Firstly, beginning in 2025, fiscal consolidation processes must begin in a large number of the bloc’s economies, after years of highly expansionary fiscal policies intended to offset the impact of COVID and the war in Ukraine. Among others, Italy and France are currently subject to excessive deficit procedures, forcing them to implement restrictive measures and meet a schedule of targets. Secondly, a tariff hike by the US would be a burden for economic activity in the euro area, as an open economy that relies on its foreign sector, and Germany and Italy would be particularly exposed (see the Focus «Exposure of the European economy to a US tariff hike» in this same report). On the upside, the rate cuts anticipated for the ECB will translate into a weaker headwind from monetary policy.

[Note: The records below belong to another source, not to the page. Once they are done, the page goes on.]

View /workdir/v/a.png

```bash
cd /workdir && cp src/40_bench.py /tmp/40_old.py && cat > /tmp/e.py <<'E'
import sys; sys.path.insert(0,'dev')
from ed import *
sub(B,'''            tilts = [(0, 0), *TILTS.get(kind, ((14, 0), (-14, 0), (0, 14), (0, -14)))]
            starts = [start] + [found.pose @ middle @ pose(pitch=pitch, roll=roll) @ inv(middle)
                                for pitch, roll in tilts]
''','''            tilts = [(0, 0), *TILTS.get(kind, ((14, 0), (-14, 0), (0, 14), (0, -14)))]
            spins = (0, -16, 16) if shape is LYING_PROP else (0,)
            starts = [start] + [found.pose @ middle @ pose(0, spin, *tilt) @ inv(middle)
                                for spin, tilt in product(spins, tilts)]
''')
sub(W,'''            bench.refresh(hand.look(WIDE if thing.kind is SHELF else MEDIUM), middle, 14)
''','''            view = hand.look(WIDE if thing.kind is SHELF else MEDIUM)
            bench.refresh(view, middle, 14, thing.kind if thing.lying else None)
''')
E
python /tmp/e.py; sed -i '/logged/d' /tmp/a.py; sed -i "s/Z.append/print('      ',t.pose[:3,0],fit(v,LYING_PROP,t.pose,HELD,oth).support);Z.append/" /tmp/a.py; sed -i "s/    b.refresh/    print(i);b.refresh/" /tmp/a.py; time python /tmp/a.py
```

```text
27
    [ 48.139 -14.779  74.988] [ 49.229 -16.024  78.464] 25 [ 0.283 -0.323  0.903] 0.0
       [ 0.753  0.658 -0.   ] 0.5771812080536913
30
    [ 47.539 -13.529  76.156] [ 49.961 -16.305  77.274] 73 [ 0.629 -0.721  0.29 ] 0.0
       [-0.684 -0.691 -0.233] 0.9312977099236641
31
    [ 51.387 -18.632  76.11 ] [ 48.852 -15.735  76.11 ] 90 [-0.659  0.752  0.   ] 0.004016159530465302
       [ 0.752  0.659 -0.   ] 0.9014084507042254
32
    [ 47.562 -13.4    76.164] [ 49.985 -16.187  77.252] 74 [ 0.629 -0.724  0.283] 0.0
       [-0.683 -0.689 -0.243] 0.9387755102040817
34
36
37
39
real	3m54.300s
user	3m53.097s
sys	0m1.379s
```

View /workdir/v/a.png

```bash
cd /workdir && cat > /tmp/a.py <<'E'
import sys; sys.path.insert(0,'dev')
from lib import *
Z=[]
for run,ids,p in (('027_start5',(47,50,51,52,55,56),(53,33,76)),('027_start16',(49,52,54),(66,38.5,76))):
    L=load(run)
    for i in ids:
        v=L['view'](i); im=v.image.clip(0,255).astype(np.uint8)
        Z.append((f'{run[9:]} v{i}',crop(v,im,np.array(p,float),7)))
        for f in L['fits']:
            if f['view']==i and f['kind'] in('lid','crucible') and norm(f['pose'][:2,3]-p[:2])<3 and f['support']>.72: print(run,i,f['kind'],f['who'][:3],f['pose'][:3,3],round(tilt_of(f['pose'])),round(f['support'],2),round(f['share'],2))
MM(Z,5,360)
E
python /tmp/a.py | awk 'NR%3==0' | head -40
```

Euro area: exports of goods by geographical destination
China, the main target of Trump’s tariff policies

The Chinese economy has failed to pick up in Q4 despite the government’s efforts to stimulate consumption and investment. In year-on-year terms, industrial production in October was up 5.3% and retail sales, 3.2%, far short of their pre-pandemic averages for the same month. In addition, the situation in the country’s housing sector remains rather delicate, as indicated by the sector’s confidence index in October being near its all-time low. While China is likely to end up close enough to its 5.0% GDP growth target in 2024, the outlook for 2025 is less certain. On the one hand, this is because of the risks arising from the US tariff policy (China is one of the main targets, with threats of 60% tariffs already preceded by an announcement that on 20 January, the day of Trump’s inauguration, an additional tariff of 10% will be approved by executive order). On the other hand, the economy is facing structural difficulties related to the housing crisis and the weakness of household confidence indicators. These are factors which translate into weak domestic demand and widespread «disinflation»: headline inflation is practically zero (0.3% in October) and production prices have been falling for the past two years (–2.9% year-on-year in October).